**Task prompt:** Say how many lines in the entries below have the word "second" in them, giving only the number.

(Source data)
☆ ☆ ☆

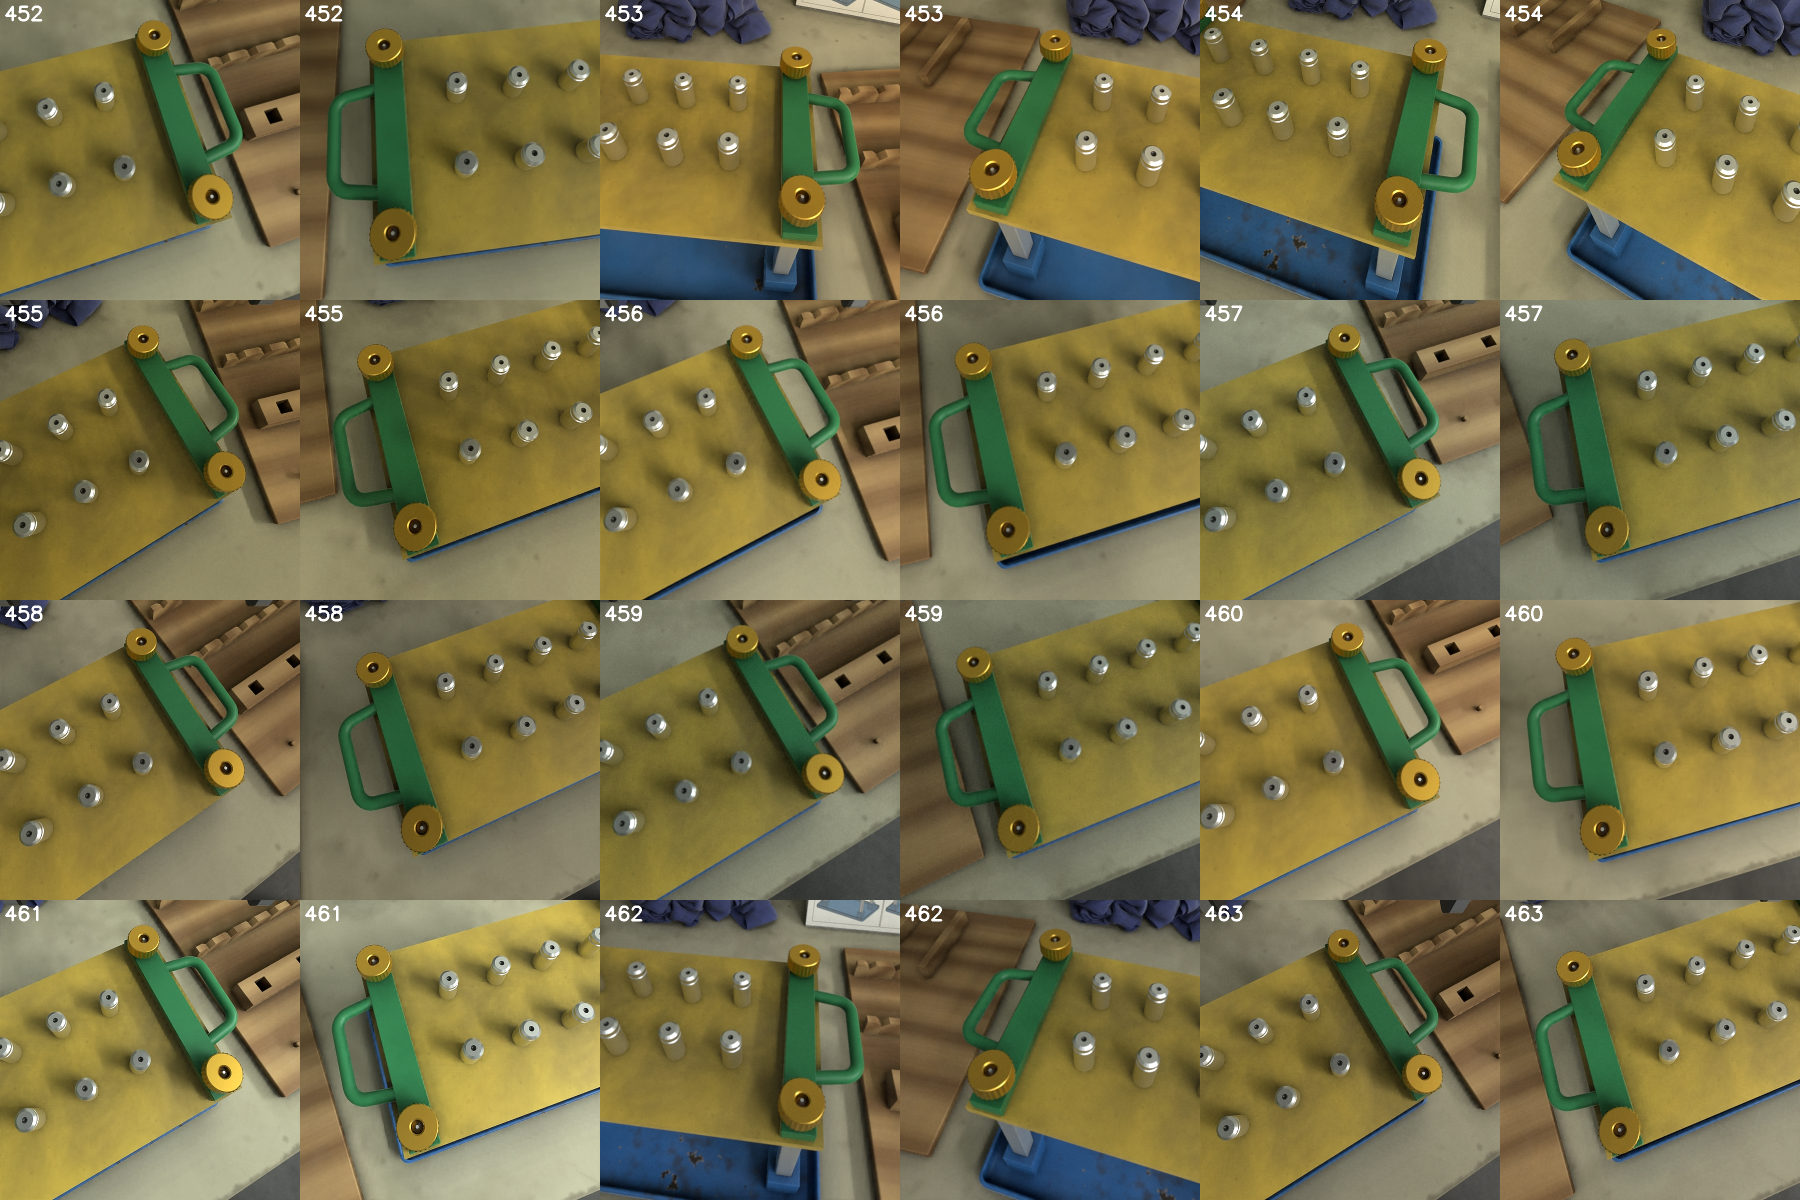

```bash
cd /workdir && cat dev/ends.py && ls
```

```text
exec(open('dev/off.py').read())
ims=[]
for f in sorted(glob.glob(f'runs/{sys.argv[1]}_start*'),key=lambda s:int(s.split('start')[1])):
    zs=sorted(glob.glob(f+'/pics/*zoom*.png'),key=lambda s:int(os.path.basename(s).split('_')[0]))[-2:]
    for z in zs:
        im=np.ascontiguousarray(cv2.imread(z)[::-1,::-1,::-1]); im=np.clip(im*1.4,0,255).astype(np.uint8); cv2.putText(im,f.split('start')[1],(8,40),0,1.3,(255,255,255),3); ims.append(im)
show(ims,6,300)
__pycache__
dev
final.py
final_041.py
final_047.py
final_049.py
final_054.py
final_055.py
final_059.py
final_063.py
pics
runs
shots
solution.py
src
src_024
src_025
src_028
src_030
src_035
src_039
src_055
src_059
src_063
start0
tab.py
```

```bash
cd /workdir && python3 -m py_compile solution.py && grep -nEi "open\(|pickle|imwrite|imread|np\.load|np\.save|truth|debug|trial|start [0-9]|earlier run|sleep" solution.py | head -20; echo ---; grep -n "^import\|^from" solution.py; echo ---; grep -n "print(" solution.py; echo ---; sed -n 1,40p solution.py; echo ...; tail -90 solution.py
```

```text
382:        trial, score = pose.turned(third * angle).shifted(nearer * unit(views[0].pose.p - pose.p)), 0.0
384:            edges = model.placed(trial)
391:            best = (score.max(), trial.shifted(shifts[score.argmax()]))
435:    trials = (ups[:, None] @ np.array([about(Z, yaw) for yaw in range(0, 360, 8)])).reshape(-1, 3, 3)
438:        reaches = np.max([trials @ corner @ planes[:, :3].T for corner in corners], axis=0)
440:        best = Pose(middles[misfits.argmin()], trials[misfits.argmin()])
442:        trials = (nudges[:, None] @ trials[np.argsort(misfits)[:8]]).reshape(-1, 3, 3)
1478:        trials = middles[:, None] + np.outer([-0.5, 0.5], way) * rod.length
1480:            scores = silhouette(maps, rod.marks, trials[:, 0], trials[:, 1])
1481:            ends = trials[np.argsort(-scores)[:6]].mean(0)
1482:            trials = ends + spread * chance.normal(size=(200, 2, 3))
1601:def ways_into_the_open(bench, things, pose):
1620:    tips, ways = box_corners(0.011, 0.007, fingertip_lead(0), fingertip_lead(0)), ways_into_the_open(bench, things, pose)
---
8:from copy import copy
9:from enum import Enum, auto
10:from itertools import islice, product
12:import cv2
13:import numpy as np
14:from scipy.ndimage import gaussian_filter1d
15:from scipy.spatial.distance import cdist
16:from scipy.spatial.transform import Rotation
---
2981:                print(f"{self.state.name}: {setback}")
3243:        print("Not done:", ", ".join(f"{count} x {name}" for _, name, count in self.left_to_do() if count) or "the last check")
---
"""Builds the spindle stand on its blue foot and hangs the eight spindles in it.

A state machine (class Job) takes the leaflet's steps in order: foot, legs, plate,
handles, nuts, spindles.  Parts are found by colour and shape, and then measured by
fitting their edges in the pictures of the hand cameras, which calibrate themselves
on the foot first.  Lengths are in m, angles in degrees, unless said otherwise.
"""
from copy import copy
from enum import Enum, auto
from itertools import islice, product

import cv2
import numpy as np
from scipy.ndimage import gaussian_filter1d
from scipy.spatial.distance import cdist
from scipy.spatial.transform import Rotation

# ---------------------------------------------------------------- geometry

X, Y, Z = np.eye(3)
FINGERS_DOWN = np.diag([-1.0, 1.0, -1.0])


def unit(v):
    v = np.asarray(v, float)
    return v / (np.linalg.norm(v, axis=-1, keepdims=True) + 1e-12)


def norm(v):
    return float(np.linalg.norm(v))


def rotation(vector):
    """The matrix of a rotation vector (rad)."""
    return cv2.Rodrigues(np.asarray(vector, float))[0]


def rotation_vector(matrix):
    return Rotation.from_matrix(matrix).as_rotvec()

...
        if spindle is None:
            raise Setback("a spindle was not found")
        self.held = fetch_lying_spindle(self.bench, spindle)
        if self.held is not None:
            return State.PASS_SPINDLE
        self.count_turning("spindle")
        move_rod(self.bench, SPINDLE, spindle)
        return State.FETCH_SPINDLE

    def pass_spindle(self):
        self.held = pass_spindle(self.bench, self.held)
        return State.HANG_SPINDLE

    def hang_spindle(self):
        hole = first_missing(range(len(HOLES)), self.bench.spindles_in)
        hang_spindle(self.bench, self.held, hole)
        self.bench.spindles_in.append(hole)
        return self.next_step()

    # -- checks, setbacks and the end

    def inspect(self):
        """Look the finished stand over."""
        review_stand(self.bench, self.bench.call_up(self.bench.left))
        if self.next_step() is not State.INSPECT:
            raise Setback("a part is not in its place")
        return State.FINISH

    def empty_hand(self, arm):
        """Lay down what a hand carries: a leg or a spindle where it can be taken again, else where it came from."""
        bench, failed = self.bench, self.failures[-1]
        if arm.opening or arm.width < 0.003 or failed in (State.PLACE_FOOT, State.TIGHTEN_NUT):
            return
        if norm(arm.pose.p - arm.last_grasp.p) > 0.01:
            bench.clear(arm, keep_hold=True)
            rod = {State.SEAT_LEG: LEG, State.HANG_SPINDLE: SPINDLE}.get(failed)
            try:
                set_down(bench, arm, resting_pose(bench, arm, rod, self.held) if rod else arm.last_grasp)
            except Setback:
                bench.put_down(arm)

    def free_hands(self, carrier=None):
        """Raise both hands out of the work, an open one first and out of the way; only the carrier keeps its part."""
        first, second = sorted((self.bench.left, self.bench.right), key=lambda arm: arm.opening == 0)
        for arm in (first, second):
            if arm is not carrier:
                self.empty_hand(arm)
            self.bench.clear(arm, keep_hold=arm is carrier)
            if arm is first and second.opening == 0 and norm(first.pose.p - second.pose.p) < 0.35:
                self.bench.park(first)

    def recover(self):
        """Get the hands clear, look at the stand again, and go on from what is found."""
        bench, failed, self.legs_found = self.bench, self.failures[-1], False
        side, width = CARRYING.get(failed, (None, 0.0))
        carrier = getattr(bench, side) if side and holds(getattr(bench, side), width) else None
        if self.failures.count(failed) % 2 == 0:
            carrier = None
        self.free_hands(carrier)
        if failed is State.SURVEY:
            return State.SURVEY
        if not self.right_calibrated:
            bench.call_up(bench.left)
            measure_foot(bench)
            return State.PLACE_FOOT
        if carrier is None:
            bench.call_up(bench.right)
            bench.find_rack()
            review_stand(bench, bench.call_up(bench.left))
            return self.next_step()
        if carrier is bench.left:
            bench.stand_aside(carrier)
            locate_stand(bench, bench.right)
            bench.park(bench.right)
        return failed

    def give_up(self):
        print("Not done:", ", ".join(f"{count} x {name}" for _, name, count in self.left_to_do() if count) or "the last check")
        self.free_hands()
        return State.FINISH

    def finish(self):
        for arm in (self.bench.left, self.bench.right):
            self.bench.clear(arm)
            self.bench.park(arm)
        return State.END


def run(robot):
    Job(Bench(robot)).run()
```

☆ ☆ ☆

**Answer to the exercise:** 3